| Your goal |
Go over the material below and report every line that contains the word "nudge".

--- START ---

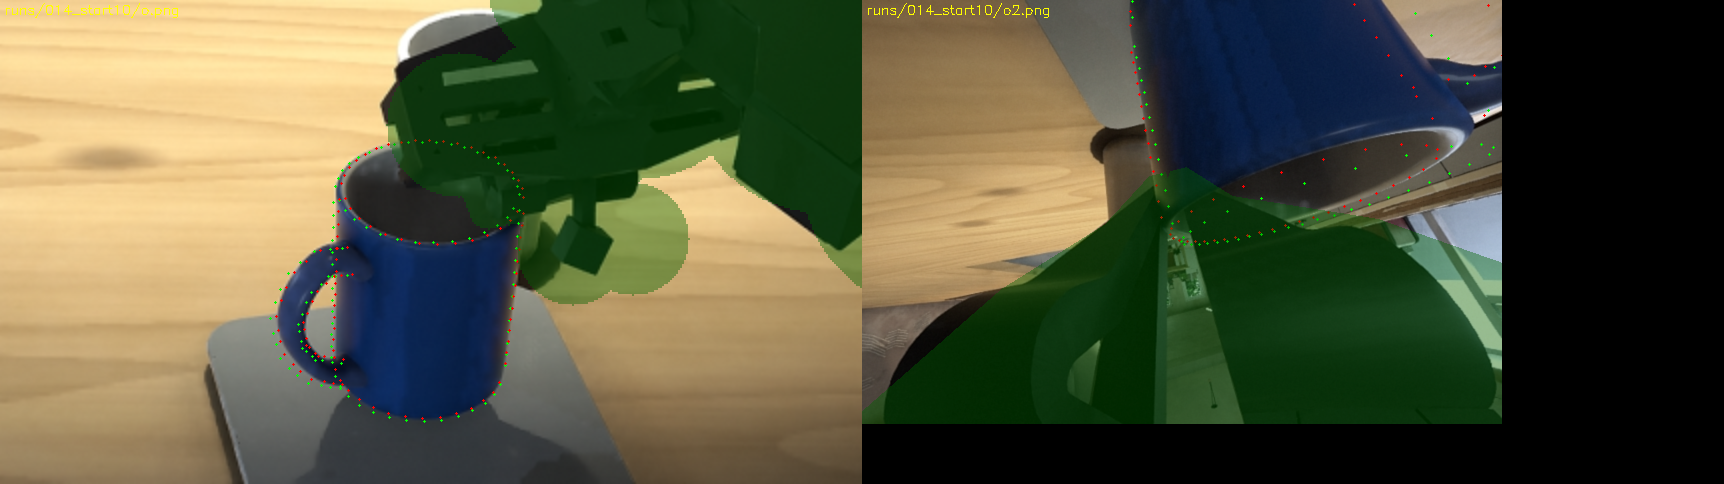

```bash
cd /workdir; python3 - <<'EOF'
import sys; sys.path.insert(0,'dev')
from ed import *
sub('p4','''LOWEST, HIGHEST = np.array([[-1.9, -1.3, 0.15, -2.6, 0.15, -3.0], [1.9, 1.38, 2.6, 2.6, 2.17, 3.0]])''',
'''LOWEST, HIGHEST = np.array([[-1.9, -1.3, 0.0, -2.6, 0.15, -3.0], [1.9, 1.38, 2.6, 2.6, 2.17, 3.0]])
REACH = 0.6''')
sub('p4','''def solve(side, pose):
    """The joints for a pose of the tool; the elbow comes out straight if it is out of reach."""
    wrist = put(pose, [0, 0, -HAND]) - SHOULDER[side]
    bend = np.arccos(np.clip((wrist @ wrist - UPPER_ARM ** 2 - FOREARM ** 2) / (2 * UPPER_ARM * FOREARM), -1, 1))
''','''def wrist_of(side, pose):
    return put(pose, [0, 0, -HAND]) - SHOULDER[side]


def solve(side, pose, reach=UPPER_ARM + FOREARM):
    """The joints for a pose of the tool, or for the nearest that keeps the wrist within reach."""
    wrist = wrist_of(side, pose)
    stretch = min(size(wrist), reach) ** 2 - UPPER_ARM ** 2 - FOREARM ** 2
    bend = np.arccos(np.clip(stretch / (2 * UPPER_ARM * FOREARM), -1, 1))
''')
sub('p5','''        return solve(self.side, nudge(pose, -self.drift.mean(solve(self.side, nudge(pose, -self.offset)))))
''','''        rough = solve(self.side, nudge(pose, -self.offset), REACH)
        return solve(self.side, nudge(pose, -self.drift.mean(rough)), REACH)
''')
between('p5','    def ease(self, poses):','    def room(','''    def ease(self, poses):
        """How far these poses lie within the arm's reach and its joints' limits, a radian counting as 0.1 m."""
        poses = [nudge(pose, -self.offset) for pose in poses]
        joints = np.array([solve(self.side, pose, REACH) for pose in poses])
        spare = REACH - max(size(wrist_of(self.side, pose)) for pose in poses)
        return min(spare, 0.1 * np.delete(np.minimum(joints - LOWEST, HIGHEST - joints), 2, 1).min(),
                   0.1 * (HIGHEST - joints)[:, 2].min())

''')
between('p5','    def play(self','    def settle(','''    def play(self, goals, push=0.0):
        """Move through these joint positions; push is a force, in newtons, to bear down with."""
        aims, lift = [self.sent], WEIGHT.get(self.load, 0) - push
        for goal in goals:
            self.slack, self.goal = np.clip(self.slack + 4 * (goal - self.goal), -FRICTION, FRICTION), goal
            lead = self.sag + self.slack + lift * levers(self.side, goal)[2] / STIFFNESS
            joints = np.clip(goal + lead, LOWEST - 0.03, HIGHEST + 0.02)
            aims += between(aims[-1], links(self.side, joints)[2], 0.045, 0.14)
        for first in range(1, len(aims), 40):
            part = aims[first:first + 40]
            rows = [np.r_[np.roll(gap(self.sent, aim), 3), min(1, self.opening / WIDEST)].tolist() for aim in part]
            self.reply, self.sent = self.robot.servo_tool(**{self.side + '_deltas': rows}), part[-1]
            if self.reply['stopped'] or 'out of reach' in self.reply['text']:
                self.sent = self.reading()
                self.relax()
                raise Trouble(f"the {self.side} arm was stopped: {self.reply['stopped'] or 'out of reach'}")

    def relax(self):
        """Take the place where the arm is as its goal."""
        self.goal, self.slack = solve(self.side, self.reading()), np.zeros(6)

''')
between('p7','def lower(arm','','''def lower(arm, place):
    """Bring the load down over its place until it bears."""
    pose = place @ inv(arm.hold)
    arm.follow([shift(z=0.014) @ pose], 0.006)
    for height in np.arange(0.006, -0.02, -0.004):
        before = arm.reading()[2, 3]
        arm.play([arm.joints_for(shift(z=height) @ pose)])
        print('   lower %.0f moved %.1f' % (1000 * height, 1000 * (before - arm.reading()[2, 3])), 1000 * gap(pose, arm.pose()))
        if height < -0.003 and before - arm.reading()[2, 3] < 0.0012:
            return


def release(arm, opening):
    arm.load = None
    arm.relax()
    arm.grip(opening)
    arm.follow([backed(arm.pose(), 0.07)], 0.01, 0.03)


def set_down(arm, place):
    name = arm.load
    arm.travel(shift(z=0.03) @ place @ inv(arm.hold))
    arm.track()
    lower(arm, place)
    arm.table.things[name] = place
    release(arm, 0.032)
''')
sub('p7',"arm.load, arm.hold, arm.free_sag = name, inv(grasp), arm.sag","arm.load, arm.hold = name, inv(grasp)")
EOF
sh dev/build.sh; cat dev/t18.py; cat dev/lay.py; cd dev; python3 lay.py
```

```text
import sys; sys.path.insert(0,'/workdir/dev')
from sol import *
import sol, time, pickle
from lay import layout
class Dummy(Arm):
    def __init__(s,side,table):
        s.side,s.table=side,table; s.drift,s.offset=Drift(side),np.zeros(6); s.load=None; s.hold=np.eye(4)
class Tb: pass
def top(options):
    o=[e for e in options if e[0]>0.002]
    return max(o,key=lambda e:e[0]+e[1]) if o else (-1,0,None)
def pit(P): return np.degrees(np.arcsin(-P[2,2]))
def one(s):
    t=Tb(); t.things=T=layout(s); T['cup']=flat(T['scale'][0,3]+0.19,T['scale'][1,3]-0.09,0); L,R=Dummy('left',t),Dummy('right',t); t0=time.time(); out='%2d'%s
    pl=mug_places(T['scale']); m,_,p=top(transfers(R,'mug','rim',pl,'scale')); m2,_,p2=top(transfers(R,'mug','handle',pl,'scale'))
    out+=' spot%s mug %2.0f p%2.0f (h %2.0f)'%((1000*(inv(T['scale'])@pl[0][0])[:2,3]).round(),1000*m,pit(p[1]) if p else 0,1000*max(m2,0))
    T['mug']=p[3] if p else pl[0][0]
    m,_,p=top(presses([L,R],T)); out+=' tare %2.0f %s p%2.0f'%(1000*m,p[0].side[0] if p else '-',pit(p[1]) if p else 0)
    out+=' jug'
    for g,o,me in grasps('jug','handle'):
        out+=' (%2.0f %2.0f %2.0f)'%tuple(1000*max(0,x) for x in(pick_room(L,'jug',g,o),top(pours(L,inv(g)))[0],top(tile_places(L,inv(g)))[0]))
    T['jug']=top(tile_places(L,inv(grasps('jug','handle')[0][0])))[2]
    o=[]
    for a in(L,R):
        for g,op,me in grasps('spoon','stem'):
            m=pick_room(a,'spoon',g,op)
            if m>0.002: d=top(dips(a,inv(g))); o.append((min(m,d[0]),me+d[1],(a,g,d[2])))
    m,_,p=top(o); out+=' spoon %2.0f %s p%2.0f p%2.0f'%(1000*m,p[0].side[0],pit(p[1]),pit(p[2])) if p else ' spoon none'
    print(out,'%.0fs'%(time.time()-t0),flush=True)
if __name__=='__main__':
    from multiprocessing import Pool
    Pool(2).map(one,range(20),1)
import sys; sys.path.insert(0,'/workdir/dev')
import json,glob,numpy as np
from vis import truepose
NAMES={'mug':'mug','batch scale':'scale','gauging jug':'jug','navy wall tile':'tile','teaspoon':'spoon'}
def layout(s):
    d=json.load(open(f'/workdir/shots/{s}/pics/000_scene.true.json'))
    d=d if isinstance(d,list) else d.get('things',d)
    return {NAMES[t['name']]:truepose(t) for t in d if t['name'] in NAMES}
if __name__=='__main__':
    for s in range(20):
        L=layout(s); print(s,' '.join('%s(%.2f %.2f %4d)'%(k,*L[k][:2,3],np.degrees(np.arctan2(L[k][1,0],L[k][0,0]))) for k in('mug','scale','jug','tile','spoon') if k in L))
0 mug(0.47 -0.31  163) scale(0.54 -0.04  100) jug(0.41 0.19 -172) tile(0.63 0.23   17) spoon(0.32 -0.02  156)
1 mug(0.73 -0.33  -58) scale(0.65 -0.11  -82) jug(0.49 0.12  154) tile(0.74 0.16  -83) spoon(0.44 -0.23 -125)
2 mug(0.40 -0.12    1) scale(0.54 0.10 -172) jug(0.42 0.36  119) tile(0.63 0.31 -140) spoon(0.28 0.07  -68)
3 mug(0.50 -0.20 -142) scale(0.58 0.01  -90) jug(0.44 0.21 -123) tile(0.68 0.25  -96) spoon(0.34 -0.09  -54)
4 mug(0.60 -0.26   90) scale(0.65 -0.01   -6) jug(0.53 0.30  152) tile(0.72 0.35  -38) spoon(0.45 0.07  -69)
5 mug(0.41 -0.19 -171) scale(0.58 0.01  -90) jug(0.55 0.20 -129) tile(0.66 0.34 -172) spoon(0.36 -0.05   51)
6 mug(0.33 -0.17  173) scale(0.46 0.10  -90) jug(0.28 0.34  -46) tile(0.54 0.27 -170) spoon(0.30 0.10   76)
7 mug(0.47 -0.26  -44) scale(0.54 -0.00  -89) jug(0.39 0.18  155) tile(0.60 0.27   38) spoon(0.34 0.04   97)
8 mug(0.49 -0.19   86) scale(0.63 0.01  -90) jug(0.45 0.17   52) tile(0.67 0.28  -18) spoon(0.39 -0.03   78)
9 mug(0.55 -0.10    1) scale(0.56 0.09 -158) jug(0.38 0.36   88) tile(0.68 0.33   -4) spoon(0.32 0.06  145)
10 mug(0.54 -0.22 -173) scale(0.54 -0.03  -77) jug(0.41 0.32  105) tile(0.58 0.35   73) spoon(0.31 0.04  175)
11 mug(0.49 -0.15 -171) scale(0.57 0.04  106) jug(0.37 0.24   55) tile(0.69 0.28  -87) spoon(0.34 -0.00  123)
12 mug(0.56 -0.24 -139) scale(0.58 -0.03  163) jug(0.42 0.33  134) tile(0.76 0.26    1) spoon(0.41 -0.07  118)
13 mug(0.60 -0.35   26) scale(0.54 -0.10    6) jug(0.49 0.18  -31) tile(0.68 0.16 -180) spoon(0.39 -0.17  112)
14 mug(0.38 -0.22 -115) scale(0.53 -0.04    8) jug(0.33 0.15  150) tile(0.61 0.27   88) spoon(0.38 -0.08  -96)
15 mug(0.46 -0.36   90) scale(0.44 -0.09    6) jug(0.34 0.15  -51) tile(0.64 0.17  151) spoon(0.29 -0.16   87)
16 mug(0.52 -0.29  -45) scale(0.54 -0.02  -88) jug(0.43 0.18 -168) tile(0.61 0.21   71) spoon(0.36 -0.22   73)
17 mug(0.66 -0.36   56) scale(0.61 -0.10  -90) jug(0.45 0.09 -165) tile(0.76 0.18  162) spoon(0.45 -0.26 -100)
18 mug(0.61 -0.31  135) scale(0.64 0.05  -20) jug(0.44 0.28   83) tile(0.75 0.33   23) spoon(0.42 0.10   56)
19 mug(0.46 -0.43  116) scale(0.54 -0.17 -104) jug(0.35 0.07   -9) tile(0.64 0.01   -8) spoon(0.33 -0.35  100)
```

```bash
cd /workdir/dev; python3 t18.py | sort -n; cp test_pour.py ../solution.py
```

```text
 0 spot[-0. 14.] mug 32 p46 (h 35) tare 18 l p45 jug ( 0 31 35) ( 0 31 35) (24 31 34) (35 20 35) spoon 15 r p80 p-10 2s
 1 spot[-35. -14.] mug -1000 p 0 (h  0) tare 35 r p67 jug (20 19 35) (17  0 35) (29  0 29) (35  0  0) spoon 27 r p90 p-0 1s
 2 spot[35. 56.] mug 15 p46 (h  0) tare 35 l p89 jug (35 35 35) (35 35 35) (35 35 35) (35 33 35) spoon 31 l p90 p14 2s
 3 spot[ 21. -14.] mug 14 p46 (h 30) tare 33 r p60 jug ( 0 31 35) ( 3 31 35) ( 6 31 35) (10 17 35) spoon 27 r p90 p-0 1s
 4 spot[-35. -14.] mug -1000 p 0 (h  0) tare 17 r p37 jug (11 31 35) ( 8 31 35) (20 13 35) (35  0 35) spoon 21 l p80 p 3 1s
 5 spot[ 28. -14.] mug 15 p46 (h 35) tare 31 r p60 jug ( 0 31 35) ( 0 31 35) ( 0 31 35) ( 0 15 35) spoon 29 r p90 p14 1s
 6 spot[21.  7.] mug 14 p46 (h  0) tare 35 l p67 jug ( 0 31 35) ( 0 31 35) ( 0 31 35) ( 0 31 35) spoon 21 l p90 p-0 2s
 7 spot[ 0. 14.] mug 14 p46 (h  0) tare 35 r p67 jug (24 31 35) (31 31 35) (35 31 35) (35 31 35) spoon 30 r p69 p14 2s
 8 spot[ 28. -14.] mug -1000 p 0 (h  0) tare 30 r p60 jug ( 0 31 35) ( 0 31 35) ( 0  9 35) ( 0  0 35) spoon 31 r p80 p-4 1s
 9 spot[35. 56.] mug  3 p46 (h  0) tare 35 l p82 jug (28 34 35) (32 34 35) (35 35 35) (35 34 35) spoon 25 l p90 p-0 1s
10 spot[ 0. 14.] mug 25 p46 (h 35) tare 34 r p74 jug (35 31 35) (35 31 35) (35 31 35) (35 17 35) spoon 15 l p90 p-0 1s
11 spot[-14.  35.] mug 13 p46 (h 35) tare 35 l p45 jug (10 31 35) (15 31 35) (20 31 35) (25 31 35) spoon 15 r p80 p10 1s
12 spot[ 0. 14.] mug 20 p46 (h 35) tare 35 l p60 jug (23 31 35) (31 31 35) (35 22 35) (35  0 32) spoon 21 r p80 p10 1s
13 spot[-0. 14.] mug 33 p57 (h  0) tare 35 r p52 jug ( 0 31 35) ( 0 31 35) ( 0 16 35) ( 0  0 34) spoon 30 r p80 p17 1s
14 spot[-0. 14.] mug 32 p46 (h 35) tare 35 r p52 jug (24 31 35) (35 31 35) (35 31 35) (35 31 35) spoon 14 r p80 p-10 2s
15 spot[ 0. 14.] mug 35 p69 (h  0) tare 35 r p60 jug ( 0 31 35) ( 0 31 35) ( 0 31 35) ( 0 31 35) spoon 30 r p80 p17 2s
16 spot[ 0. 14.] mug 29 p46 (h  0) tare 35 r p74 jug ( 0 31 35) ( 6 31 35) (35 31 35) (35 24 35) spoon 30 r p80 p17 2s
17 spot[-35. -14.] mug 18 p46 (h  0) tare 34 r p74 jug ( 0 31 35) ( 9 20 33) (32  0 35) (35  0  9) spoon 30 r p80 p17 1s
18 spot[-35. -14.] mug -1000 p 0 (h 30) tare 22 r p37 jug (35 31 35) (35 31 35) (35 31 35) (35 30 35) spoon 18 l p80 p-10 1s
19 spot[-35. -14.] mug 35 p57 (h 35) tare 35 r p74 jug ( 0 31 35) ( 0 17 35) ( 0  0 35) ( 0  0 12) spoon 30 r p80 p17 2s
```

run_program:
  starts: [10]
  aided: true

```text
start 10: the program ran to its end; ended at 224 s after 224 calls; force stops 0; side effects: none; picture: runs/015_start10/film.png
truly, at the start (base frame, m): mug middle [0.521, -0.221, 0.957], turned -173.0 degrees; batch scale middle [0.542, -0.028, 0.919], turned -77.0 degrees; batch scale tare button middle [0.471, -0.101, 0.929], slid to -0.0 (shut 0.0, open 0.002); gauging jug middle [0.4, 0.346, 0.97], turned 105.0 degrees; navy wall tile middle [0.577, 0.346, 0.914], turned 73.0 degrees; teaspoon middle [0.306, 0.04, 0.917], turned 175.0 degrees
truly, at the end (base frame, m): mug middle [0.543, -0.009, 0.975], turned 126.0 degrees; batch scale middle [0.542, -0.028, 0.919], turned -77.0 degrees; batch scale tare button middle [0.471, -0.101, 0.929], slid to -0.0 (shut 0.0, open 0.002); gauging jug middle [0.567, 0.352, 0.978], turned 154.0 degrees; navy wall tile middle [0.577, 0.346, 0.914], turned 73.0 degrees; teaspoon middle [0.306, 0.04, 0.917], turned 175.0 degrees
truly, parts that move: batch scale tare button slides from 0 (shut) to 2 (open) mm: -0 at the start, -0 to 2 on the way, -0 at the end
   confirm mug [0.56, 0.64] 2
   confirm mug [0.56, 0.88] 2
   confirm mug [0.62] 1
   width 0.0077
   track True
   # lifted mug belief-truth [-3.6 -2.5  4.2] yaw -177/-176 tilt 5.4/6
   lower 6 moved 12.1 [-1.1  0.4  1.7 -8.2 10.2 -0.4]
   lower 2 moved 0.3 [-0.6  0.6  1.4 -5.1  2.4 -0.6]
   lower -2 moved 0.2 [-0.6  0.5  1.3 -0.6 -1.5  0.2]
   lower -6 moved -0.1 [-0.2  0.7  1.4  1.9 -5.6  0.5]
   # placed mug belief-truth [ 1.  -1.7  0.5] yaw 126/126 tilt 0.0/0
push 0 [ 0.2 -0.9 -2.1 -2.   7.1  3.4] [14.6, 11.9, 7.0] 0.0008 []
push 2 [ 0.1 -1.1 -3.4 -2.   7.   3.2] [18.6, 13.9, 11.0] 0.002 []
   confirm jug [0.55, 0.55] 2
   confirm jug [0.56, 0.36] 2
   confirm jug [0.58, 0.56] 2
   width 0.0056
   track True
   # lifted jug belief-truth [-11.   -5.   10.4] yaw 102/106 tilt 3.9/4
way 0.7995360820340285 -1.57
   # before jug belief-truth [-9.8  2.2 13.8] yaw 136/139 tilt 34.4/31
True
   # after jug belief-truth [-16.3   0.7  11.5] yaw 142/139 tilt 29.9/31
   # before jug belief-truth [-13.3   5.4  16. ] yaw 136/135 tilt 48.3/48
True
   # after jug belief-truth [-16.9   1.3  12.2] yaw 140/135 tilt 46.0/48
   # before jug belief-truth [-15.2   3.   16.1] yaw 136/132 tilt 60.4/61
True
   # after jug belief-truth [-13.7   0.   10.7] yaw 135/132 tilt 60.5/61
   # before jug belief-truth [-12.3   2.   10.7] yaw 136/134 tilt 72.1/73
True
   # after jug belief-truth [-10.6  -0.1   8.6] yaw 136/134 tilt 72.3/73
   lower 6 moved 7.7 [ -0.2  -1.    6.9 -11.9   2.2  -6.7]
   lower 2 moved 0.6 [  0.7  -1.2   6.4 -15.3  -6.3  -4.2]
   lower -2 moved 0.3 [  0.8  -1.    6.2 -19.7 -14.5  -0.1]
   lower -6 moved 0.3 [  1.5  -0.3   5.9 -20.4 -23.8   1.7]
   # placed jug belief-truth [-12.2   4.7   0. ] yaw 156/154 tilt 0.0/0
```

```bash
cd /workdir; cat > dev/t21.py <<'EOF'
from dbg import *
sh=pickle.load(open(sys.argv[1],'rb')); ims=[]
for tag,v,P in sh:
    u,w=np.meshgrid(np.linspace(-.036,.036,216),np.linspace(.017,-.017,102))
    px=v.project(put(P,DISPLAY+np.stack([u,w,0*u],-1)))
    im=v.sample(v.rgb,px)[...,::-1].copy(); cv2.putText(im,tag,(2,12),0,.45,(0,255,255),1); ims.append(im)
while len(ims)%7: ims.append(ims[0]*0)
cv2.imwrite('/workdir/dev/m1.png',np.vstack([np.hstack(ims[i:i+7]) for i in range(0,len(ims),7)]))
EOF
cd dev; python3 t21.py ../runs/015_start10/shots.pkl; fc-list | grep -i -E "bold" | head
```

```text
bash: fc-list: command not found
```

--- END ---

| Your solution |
sub('p5','''        return solve(self.side, nudge(pose, -self.drift.mean(solve(self.side, nudge(pose, -self.offset)))))
''','''        rough = solve(self.side, nudge(pose, -self.offset), REACH)
        return solve(self.side, nudge(pose, -self.drift.mean(rough)), REACH)
        poses = [nudge(pose, -self.offset) for pose in poses]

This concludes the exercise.